Summary Background Chronic kidney disease is characterised by low estimated glomerular filtration rate (eGFR) and high albuminuria, and is associated with adverse outcomes. Whether these risks are ...modified by diabetes is unknown. Methods We did a meta-analysis of studies selected according to Chronic Kidney Disease Prognosis Consortium criteria. Data transfer and analyses were done between March, 2011, and June, 2012. We used Cox proportional hazards models to estimate the hazard ratios (HR) of mortality and end-stage renal disease (ESRD) associated with eGFR and albuminuria in individuals with and without diabetes. Findings We analysed data for 1 024 977 participants (128 505 with diabetes) from 30 general population and high-risk cardiovascular cohorts and 13 chronic kidney disease cohorts. In the combined general population and high-risk cohorts with data for all-cause mortality, 75 306 deaths occurred during a mean follow-up of 8·5 years (SD 5·0).

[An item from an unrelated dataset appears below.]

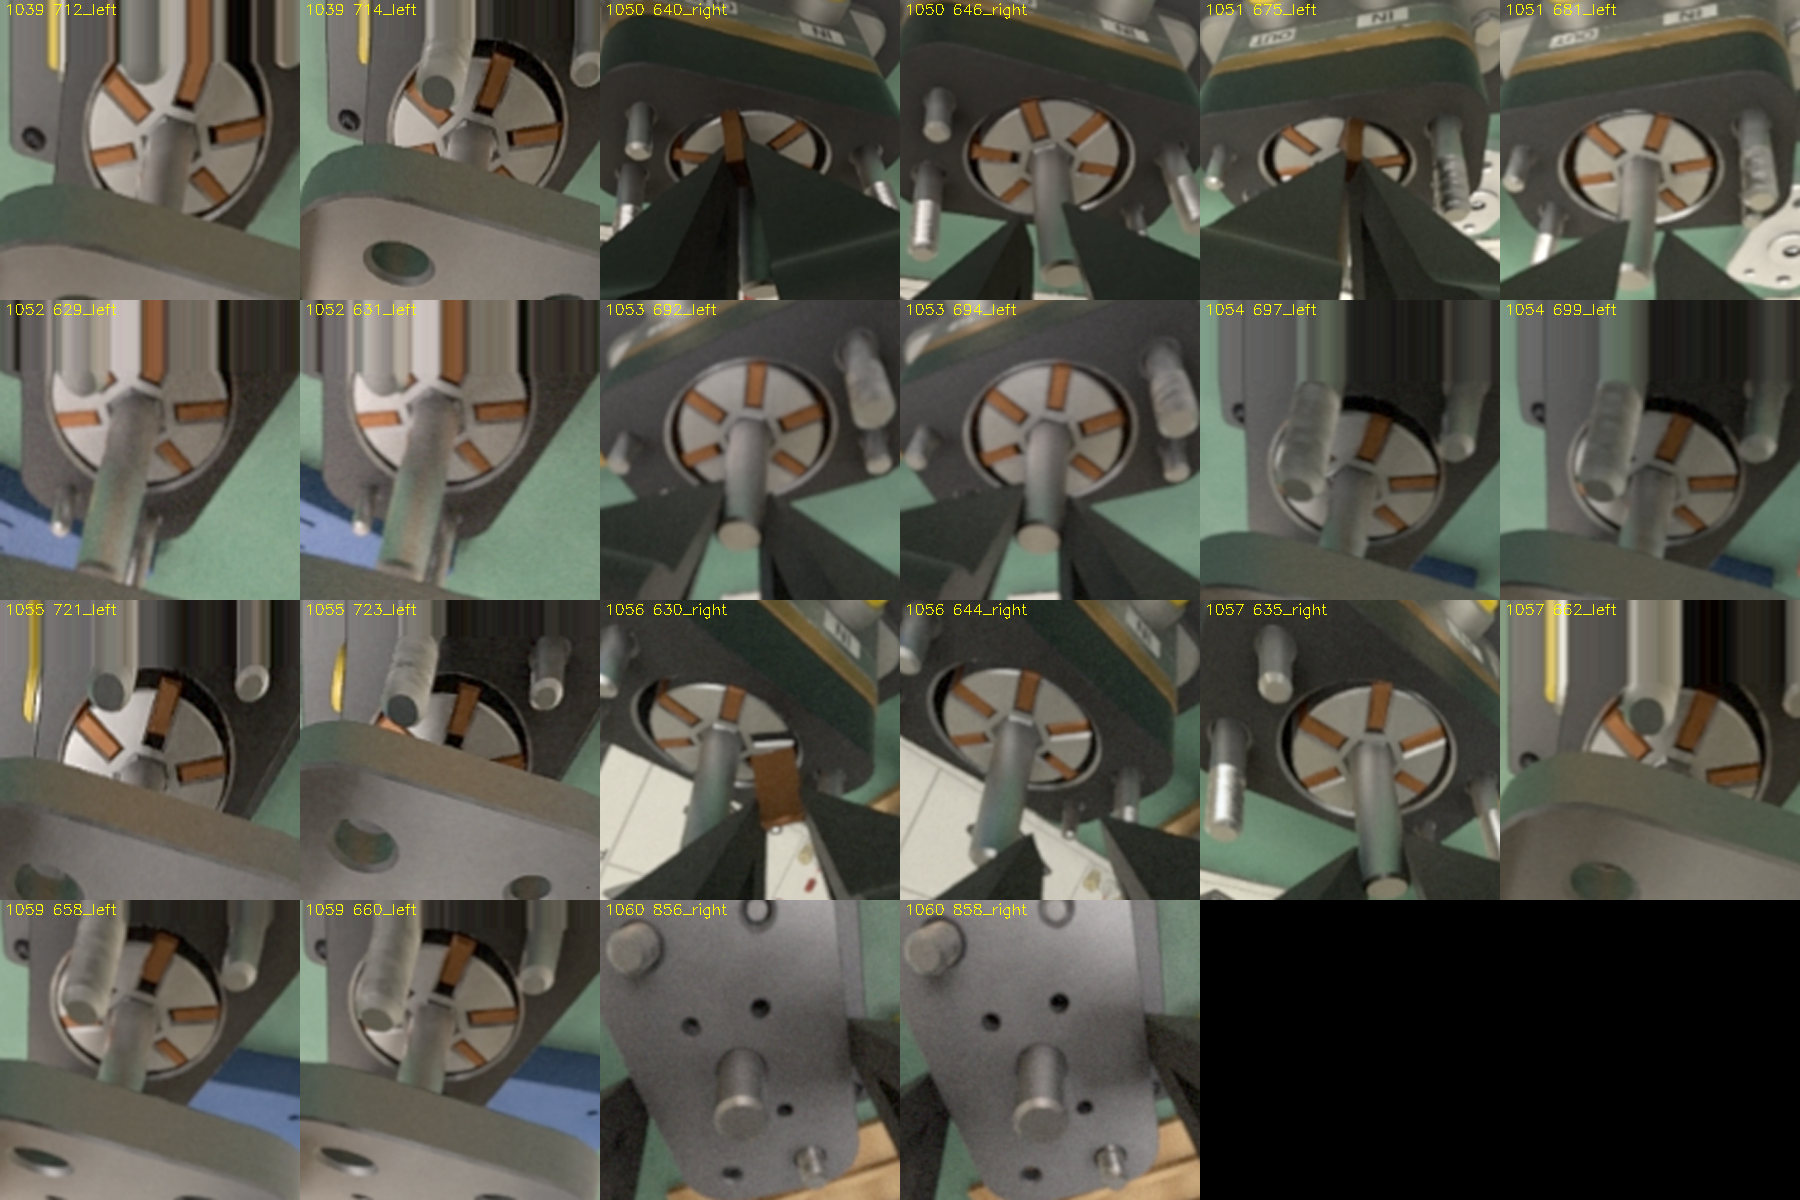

In the 23 studies with data for cardiovascular mortality, 21 237 deaths occurred from cardiovascular disease during a mean follow-up of 9·2 years (SD 4·9). In the general and high-risk cohorts, mortality risks were 1·2–1·9 times higher for participants with diabetes than for those without diabetes across the ranges of eGFR and albumin-to-creatinine ratio (ACR). With fixed eGFR and ACR reference points in the diabetes and no diabetes groups, HR of mortality outcomes according to lower eGFR and higher ACR were much the same in participants with and without diabetes (eg, for all-cause mortality at eGFR 45 mL/min per 1·73 m2 vs 95 mL/min per 1·73 m2 , HR 1·35; 95% CI 1·18–1·55; vs 1·33; 1·19–1·48 and at ACR 30 mg/g vs 5 mg/g, 1·50; 1·35–1·65 vs 1·52; 1·38–1·67). The overall interactions were not significant. We identified much the same findings for ESRD in the chronic kidney disease cohorts. Interpretation Despite higher risks for mortality and ESRD in diabetes, the relative risks of these outcomes by eGFR and ACR are much the same irrespective of the presence or absence of diabetes, emphasising the importance of kidney disease as a predictor of clinical outcomes. Funding US National Kidney Foundation.